State and Local Governments Face Persistent Infrastructure Investment Challenges
Costs grow to address critical repair backlogs and limit impact on public safety after decades of underinvestment
State and local governments across the United States spend roughly half a trillion dollars annually on transportation and water infrastructure, with about one-quarter paid for through grants from the federal government. This spending includes investments in new projects as well as general upkeep and operating costs for roads, bridges, and public transit systems, as well as the development and maintenance of state and locally managed water resources.
Still, experts warn that these commitments will not be enough to keep pace with the growing backlog of needed repairs, or the significant upfront investments required to modernize core public infrastructure systems. In a 2019 report, researchers from the Volcker Alliance, a nonprofit organization focused on public finance issues, estimated that the costs for delayed repairs and maintenance that has accumulated nationally over the past 50 years could reach nearly $1 trillion. That represents about 5% of the nation’s gross domestic product (GDP), but the estimate is likely low. Last year, The American Society of Civil Engineers projected these costs could be double that amount.
Making matters worse are the imminent effects—climbing temperatures, rising sea levels, and increasing precipitation, for example—that a changing climate will have on already vulnerable infrastructure systems. Estimates of the additional investments needed to make core public services, such as access to clean water, more resilient to these changes range in the hundreds of billions of dollars.
Part of the historic gap between sufficient funding for critical maintenance and capital investment needs and the available resources to pay for them can be attributed to the decline in federal spending on infrastructure since the 1980s. That drop followed a peak in spending during the mid-1970s when initiatives such as the expansion of the national highway system and establishment of the federally supported clean water programs were under way.
Now, the federal government has reversed this slide with enactment of the American Rescue Plan Act (ARPA) and the Infrastructure Investment and Jobs Act (IIJA) in the past year. In addition, state and local governments have taken on an increasing share of the costs. Still, overall government spending on these systems has lingered around 2.4% of GDP, more than half a percent less than when spending peaked nearly 60 years ago at 3%, according to the Congressional Budget Office.

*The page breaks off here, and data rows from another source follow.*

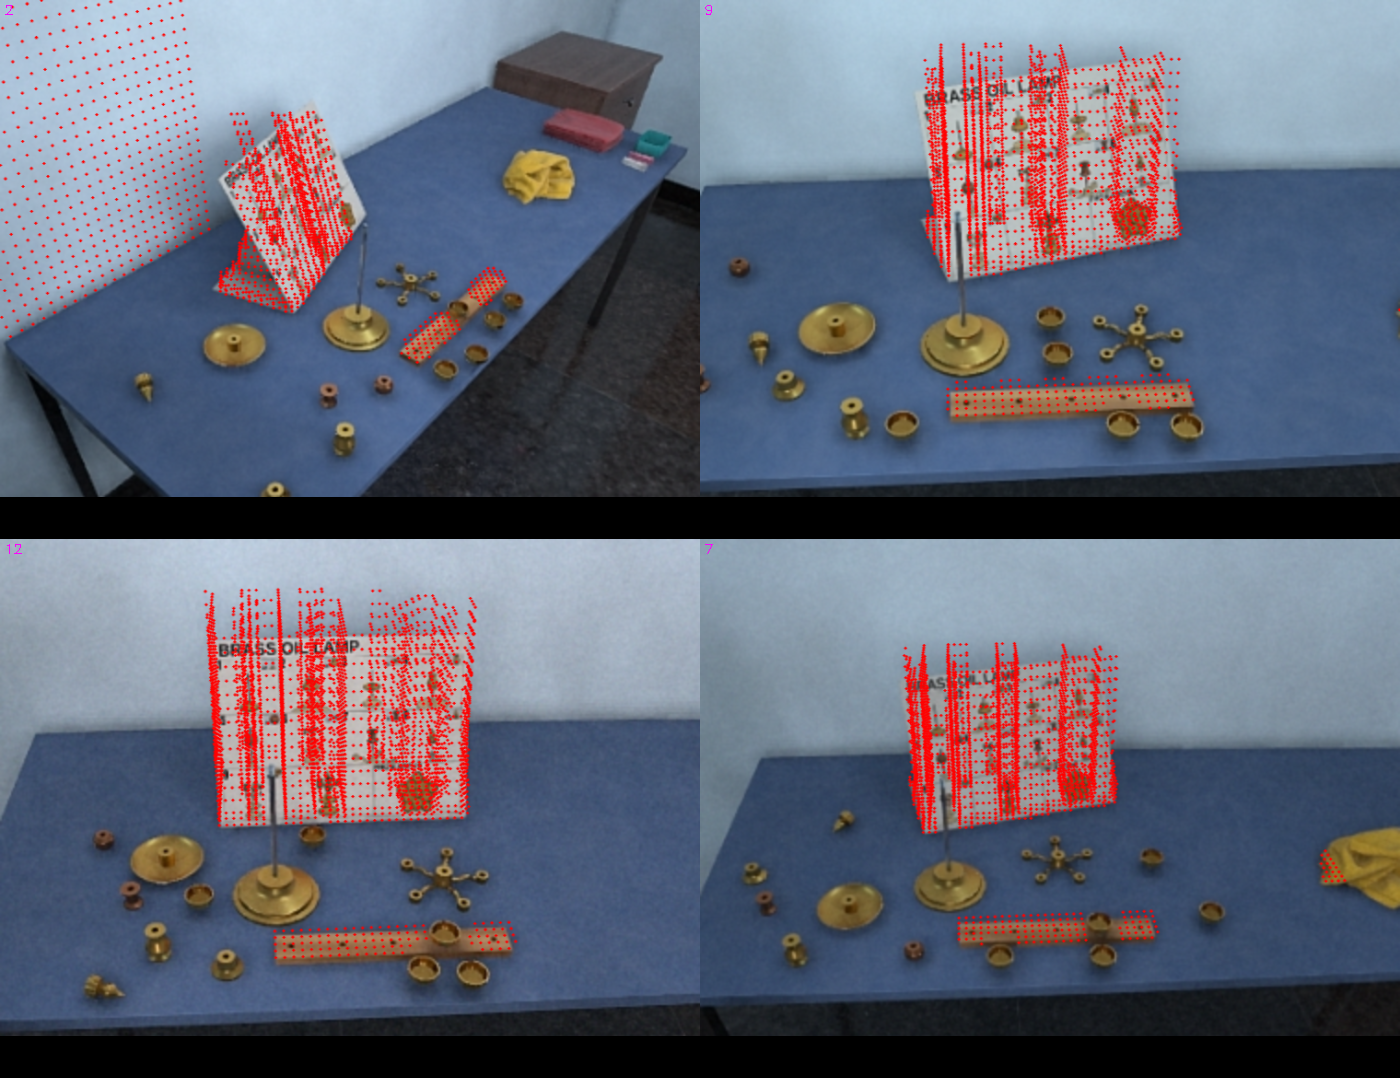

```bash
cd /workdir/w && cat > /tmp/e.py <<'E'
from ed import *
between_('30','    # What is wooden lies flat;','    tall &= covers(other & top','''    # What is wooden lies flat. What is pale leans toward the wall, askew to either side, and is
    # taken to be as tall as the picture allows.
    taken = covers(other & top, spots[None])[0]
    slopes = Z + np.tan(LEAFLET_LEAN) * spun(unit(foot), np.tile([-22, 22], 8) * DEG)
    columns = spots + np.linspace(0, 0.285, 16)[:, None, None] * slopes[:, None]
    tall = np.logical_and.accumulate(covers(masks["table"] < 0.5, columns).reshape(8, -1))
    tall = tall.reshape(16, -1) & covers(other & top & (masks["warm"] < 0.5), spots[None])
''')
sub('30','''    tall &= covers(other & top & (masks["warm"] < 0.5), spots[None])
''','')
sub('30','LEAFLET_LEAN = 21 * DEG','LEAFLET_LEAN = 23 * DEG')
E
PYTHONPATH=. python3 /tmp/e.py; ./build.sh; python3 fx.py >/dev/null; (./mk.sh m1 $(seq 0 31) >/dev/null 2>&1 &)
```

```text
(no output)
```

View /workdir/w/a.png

Of course, behind these figures are the real-life effects that these challenges have on individuals, communities, and businesses. The impact varies from longer commuting times on public transportation to public safety and health concerns over unsafe bridges and hazardous drinking water. Substandard infrastructure can impede economic growth, put public safety at risk, and disproportionally affect marginalized communities.
The dangerous and often inequitable impact of this legacy of underinvestment is more evident than ever. For example, the recent safety failures of Boston’s public transit system led to the death of a passenger, and the collapse of the Forbes Avenue Bridge in Pittsburgh earlier this year left 10 people injured. And the systemic failures of aging and undermaintained water treatment facilities in Jackson, Mississippi, and Flint, Michigan, left nearly 260,000 residents in these predominantly Black cities without access to clean water for weeks at a time.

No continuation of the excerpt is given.